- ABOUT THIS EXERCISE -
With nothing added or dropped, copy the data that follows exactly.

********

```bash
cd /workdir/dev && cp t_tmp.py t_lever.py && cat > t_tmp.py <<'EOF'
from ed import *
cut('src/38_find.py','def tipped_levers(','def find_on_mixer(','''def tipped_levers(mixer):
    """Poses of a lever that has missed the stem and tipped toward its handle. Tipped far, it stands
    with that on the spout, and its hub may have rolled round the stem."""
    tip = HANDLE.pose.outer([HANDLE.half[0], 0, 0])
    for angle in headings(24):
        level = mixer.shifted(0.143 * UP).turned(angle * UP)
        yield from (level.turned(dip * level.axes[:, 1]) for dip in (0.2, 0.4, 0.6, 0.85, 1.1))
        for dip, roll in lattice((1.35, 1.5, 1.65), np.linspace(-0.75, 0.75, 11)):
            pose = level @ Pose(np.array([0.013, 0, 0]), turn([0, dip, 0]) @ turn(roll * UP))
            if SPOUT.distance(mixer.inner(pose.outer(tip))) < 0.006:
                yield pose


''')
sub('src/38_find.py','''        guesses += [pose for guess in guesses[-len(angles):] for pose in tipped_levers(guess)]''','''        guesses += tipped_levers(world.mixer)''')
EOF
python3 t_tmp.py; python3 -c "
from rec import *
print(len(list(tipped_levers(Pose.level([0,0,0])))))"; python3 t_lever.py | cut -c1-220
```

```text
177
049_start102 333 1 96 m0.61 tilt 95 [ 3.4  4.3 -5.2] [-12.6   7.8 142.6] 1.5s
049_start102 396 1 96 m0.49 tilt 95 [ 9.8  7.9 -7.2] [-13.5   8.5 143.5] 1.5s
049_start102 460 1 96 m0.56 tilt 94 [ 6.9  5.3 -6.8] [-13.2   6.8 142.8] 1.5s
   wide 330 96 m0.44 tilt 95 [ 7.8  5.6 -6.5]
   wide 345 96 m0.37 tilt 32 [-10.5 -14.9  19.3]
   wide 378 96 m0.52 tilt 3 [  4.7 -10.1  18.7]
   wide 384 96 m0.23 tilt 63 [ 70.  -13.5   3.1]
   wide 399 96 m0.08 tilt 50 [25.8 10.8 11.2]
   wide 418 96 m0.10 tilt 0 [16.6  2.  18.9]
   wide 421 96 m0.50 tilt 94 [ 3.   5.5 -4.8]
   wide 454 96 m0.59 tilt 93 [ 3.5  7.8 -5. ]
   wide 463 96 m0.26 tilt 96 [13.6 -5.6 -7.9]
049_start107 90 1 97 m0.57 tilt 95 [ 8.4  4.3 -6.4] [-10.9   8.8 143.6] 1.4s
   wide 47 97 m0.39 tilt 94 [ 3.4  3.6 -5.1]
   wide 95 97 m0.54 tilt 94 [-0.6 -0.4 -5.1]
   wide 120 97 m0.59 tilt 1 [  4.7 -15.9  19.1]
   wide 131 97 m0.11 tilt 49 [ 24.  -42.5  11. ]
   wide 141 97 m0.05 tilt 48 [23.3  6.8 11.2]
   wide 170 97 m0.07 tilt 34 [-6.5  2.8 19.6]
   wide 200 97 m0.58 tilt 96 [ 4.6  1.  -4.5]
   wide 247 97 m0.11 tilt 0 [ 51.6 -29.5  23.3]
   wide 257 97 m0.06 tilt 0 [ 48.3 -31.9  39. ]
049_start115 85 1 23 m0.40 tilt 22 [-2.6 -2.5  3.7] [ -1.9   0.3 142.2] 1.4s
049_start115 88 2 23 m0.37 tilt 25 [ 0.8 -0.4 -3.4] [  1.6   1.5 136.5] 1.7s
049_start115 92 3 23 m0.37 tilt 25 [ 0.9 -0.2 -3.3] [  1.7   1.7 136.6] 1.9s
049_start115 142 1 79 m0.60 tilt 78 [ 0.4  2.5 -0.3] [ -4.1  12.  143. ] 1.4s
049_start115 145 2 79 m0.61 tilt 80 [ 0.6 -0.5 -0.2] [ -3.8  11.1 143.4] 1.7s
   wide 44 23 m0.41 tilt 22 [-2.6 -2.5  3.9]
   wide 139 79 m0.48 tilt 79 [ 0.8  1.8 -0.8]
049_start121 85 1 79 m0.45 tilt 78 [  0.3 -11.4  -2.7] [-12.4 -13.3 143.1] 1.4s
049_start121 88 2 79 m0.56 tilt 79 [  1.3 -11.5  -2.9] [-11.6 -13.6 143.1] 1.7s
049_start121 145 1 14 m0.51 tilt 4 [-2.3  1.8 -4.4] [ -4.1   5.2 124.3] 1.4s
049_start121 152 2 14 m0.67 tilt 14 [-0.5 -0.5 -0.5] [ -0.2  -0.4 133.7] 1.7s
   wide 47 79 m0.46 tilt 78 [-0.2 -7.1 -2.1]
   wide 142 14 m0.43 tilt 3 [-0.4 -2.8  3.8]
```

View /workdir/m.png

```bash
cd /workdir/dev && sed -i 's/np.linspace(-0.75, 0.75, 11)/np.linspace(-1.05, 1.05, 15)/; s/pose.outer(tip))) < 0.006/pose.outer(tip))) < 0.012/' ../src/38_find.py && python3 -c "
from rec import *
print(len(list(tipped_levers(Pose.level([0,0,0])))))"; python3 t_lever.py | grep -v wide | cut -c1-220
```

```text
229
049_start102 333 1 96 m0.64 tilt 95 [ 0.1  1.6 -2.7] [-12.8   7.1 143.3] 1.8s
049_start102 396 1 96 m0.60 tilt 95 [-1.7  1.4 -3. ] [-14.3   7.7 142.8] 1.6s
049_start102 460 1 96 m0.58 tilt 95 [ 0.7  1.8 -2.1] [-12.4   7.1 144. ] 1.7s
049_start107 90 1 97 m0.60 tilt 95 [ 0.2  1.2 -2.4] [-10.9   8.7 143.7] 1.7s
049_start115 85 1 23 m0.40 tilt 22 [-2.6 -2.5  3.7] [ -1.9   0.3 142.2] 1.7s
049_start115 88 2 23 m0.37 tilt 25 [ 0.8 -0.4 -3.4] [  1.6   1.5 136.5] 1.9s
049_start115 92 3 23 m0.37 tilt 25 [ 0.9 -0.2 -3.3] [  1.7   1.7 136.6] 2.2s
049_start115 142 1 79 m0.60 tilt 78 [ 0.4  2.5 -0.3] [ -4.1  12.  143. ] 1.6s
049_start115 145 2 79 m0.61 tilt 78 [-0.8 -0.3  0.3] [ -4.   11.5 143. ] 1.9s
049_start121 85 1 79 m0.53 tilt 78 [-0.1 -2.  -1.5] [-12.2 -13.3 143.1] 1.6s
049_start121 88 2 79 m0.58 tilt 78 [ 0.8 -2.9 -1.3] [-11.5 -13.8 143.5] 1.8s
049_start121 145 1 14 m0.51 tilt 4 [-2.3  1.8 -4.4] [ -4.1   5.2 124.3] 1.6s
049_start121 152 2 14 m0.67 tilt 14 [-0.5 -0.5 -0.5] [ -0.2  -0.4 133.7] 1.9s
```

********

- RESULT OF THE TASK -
```bash
cd /workdir/dev && cp t_tmp.py t_lever.py && cat > t_tmp.py <<'EOF'
from ed import *
cut('src/38_find.py','def tipped_levers(','def find_on_mixer(','''def tipped_levers(mixer):
    """Poses of a lever that has missed the stem and tipped toward its handle. Tipped far, it stands
    with that on the spout, and its hub may have rolled round the stem."""
    tip = HANDLE.pose.outer([HANDLE.half[0], 0, 0])
    for angle in headings(24):
        level = mixer.shifted(0.143 * UP).turned(angle * UP)
        yield from (level.turned(dip * level.axes[:, 1]) for dip in (0.2, 0.4, 0.6, 0.85, 1.1))
        for dip, roll in lattice((1.35, 1.5, 1.65), np.linspace(-0.75, 0.75, 11)):
            pose = level @ Pose(np.array([0.013, 0, 0]), turn([0, dip, 0]) @ turn(roll * UP))
            if SPOUT.distance(mixer.inner(pose.outer(tip))) < 0.006:
                yield pose


''')
sub('src/38_find.py','''        guesses += [pose for guess in guesses[-len(angles):] for pose in tipped_levers(guess)]''','''        guesses += tipped_levers(world.mixer)''')
EOF
python3 t_tmp.py; python3 -c "
from rec import *
print(len(list(tipped_levers(Pose.level([0,0,0])))))"; python3 t_lever.py | cut -c1-220
```

```text
177
049_start102 333 1 96 m0.61 tilt 95 [ 3.4  4.3 -5.2] [-12.6   7.8 142.6] 1.5s
049_start102 396 1 96 m0.49 tilt 95 [ 9.8  7.9 -7.2] [-13.5   8.5 143.5] 1.5s
049_start102 460 1 96 m0.56 tilt 94 [ 6.9  5.3 -6.8] [-13.2   6.8 142.8] 1.5s
   wide 330 96 m0.44 tilt 95 [ 7.8  5.6 -6.5]
   wide 345 96 m0.37 tilt 32 [-10.5 -14.9  19.3]
   wide 378 96 m0.52 tilt 3 [  4.7 -10.1  18.7]
   wide 384 96 m0.23 tilt 63 [ 70.  -13.5   3.1]
   wide 399 96 m0.08 tilt 50 [25.8 10.8 11.2]
   wide 418 96 m0.10 tilt 0 [16.6  2.  18.9]
   wide 421 96 m0.50 tilt 94 [ 3.   5.5 -4.8]
   wide 454 96 m0.59 tilt 93 [ 3.5  7.8 -5. ]
   wide 463 96 m0.26 tilt 96 [13.6 -5.6 -7.9]
049_start107 90 1 97 m0.57 tilt 95 [ 8.4  4.3 -6.4] [-10.9   8.8 143.6] 1.4s
   wide 47 97 m0.39 tilt 94 [ 3.4  3.6 -5.1]
   wide 95 97 m0.54 tilt 94 [-0.6 -0.4 -5.1]
   wide 120 97 m0.59 tilt 1 [  4.7 -15.9  19.1]
   wide 131 97 m0.11 tilt 49 [ 24.  -42.5  11. ]
   wide 141 97 m0.05 tilt 48 [23.3  6.8 11.2]
   wide 170 97 m0.07 tilt 34 [-6.5  2.8 19.6]
   wide 200 97 m0.58 tilt 96 [ 4.6  1.  -4.5]
   wide 247 97 m0.11 tilt 0 [ 51.6 -29.5  23.3]
   wide 257 97 m0.06 tilt 0 [ 48.3 -31.9  39. ]
049_start115 85 1 23 m0.40 tilt 22 [-2.6 -2.5  3.7] [ -1.9   0.3 142.2] 1.4s
049_start115 88 2 23 m0.37 tilt 25 [ 0.8 -0.4 -3.4] [  1.6   1.5 136.5] 1.7s
049_start115 92 3 23 m0.37 tilt 25 [ 0.9 -0.2 -3.3] [  1.7   1.7 136.6] 1.9s
049_start115 142 1 79 m0.60 tilt 78 [ 0.4  2.5 -0.3] [ -4.1  12.  143. ] 1.4s
049_start115 145 2 79 m0.61 tilt 80 [ 0.6 -0.5 -0.2] [ -3.8  11.1 143.4] 1.7s
   wide 44 23 m0.41 tilt 22 [-2.6 -2.5  3.9]
   wide 139 79 m0.48 tilt 79 [ 0.8  1.8 -0.8]
049_start121 85 1 79 m0.45 tilt 78 [  0.3 -11.4  -2.7] [-12.4 -13.3 143.1] 1.4s
049_start121 88 2 79 m0.56 tilt 79 [  1.3 -11.5  -2.9] [-11.6 -13.6 143.1] 1.7s
049_start121 145 1 14 m0.51 tilt 4 [-2.3  1.8 -4.4] [ -4.1   5.2 124.3] 1.4s
049_start121 152 2 14 m0.67 tilt 14 [-0.5 -0.5 -0.5] [ -0.2  -0.4 133.7] 1.7s
   wide 47 79 m0.46 tilt 78 [-0.2 -7.1 -2.1]
   wide 142 14 m0.43 tilt 3 [-0.4 -2.8  3.8]
```

View /workdir/m.png

```bash
cd /workdir/dev && sed -i 's/np.linspace(-0.75, 0.75, 11)/np.linspace(-1.05, 1.05, 15)/; s/pose.outer(tip))) < 0.006/pose.outer(tip))) < 0.012/' ../src/38_find.py && python3 -c "
from rec import *
print(len(list(tipped_levers(Pose.level([0,0,0])))))"; python3 t_lever.py | grep -v wide | cut -c1-220
```

```text
229
049_start102 333 1 96 m0.64 tilt 95 [ 0.1  1.6 -2.7] [-12.8   7.1 143.3] 1.8s
049_start102 396 1 96 m0.60 tilt 95 [-1.7  1.4 -3. ] [-14.3   7.7 142.8] 1.6s
049_start102 460 1 96 m0.58 tilt 95 [ 0.7  1.8 -2.1] [-12.4   7.1 144. ] 1.7s
049_start107 90 1 97 m0.60 tilt 95 [ 0.2  1.2 -2.4] [-10.9   8.7 143.7] 1.7s
049_start115 85 1 23 m0.40 tilt 22 [-2.6 -2.5  3.7] [ -1.9   0.3 142.2] 1.7s
049_start115 88 2 23 m0.37 tilt 25 [ 0.8 -0.4 -3.4] [  1.6   1.5 136.5] 1.9s
049_start115 92 3 23 m0.37 tilt 25 [ 0.9 -0.2 -3.3] [  1.7   1.7 136.6] 2.2s
049_start115 142 1 79 m0.60 tilt 78 [ 0.4  2.5 -0.3] [ -4.1  12.  143. ] 1.6s
049_start115 145 2 79 m0.61 tilt 78 [-0.8 -0.3  0.3] [ -4.   11.5 143. ] 1.9s
049_start121 85 1 79 m0.53 tilt 78 [-0.1 -2.  -1.5] [-12.2 -13.3 143.1] 1.6s
049_start121 88 2 79 m0.58 tilt 78 [ 0.8 -2.9 -1.3] [-11.5 -13.8 143.5] 1.8s
049_start121 145 1 14 m0.51 tilt 4 [-2.3  1.8 -4.4] [ -4.1   5.2 124.3] 1.6s
049_start121 152 2 14 m0.67 tilt 14 [-0.5 -0.5 -0.5] [ -0.2  -0.4 133.7] 1.9s
```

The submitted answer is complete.